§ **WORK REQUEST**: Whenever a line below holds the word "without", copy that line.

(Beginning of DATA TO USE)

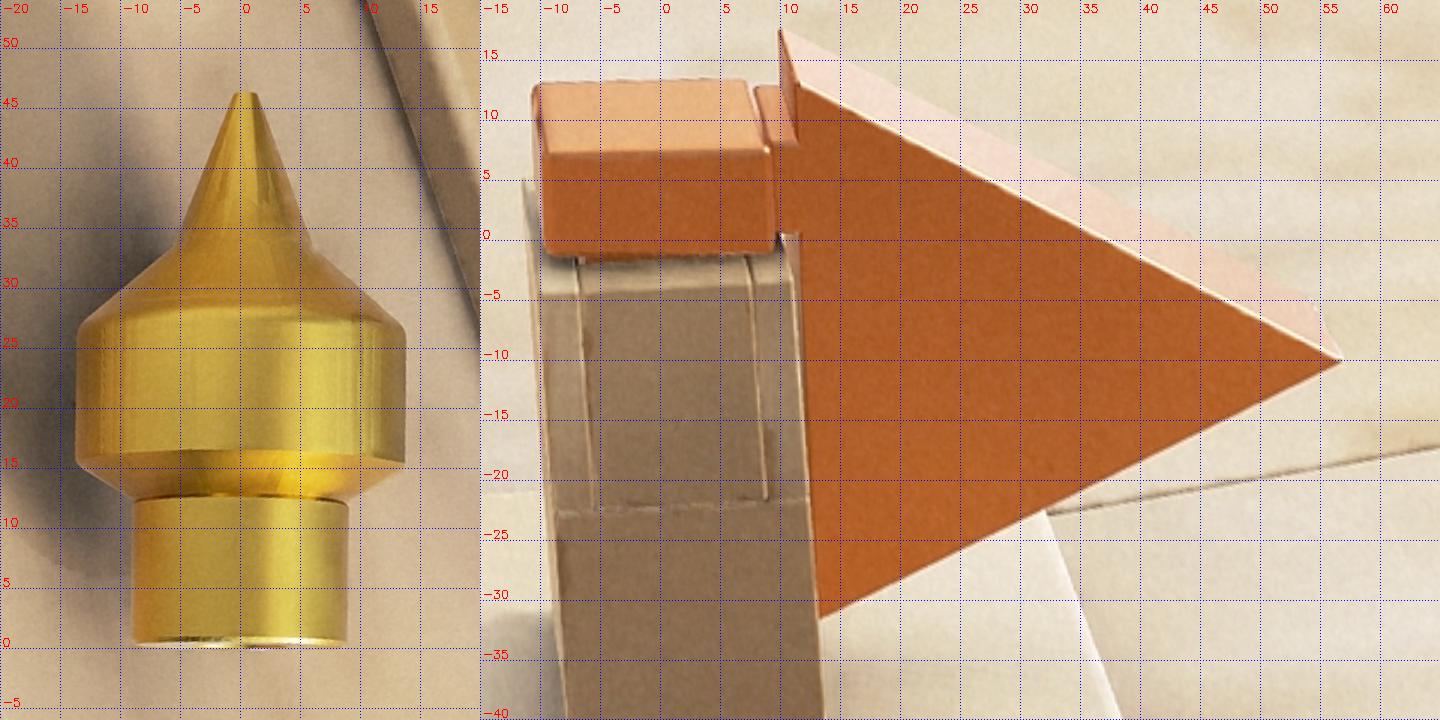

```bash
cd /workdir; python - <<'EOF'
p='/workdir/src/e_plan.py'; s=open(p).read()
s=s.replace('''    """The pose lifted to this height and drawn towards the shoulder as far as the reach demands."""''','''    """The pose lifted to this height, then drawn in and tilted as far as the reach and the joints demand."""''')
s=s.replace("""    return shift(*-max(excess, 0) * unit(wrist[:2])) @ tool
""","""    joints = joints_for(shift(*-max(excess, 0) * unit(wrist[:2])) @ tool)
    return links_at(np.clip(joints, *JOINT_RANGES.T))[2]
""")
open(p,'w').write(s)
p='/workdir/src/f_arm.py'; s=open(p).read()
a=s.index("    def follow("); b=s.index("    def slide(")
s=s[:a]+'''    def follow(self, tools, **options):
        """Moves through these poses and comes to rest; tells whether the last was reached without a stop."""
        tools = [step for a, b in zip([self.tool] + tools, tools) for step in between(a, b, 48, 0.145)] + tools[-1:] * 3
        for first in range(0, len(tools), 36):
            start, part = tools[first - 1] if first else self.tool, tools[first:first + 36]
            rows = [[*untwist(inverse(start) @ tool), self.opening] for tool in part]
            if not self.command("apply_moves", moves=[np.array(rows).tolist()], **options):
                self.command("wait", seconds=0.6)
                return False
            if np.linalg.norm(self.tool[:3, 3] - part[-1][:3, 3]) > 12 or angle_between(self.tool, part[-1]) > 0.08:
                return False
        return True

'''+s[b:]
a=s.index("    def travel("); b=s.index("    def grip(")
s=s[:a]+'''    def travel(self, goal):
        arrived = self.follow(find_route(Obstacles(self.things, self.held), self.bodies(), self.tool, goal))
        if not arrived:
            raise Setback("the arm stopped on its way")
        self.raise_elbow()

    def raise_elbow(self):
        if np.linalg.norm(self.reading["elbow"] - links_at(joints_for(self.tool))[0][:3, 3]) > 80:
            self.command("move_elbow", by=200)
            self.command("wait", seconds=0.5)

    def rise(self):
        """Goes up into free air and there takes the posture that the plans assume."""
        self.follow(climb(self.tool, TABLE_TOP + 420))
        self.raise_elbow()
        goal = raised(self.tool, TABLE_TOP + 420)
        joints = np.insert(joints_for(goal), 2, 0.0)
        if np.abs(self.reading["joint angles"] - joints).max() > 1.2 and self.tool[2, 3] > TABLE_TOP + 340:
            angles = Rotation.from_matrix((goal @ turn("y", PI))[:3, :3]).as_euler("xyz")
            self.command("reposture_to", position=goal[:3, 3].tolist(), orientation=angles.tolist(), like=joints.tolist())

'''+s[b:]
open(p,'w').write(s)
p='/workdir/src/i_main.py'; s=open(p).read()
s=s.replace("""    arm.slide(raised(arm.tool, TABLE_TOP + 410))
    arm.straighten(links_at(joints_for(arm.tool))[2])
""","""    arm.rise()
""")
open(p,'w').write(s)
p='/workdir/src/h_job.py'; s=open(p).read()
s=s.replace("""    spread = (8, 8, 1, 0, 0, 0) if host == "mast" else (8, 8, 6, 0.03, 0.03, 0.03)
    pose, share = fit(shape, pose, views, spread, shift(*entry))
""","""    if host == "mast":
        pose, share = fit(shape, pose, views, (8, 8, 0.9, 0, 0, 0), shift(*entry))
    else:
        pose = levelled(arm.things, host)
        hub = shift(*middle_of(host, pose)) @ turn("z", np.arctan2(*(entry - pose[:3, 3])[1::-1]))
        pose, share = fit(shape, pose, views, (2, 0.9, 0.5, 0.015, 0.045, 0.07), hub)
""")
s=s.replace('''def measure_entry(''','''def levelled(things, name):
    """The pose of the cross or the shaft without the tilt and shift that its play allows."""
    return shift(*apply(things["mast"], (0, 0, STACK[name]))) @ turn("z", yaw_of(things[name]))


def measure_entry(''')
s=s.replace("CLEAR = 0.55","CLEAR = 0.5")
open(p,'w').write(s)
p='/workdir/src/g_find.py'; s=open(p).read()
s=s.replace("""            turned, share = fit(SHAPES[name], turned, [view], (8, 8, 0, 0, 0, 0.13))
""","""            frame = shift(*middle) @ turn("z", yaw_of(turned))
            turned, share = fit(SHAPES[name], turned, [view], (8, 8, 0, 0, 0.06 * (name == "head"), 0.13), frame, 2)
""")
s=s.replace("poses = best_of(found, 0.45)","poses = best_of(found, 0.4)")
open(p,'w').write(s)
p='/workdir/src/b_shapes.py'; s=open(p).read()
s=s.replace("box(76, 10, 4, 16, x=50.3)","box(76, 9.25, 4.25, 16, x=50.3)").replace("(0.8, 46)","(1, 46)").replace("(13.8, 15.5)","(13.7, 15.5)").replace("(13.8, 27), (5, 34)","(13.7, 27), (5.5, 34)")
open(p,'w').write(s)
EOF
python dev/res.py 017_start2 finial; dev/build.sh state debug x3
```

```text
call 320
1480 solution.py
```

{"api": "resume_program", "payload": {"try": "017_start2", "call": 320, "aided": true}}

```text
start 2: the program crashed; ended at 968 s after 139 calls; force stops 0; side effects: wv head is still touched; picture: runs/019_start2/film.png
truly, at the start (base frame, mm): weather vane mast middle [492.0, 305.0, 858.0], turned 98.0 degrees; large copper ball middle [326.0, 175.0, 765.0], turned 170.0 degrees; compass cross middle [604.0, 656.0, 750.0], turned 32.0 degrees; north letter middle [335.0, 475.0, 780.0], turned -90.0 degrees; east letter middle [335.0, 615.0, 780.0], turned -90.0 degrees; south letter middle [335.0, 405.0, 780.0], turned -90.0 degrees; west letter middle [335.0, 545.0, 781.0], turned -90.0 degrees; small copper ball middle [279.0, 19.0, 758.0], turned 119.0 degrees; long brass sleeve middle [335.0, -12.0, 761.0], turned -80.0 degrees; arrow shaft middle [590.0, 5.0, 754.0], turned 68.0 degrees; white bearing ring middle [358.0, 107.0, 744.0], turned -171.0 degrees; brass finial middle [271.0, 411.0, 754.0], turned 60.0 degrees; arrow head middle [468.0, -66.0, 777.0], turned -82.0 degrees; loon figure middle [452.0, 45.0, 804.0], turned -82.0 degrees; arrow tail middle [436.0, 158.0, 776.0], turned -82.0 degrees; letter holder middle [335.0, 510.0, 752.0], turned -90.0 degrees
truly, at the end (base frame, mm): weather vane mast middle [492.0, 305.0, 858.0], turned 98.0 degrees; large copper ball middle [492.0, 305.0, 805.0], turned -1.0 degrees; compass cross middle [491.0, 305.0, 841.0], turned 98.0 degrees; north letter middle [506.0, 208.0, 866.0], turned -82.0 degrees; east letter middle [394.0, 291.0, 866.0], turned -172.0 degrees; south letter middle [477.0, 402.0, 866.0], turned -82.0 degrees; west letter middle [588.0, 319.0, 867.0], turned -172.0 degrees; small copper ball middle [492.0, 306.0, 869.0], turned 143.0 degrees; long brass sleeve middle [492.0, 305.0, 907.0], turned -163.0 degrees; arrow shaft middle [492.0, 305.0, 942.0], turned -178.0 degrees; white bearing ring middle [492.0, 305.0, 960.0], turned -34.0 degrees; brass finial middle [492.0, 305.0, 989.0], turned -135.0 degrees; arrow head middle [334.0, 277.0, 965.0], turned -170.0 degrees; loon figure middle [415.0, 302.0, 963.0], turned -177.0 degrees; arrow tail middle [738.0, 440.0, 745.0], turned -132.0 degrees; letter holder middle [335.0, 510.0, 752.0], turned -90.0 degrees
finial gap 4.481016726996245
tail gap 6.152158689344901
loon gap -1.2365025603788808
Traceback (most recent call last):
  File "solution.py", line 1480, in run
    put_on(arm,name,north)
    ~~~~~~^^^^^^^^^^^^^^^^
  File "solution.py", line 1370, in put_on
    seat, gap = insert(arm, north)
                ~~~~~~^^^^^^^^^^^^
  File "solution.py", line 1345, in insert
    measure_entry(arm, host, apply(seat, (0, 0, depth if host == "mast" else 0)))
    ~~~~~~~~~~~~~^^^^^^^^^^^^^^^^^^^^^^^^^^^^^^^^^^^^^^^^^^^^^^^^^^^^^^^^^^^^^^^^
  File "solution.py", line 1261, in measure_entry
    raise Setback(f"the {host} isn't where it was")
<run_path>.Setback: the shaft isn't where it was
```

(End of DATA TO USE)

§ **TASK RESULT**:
        """Moves through these poses and comes to rest; tells whether the last was reached without a stop."""
    """The pose of the cross or the shaft without the tilt and shift that its play allows."""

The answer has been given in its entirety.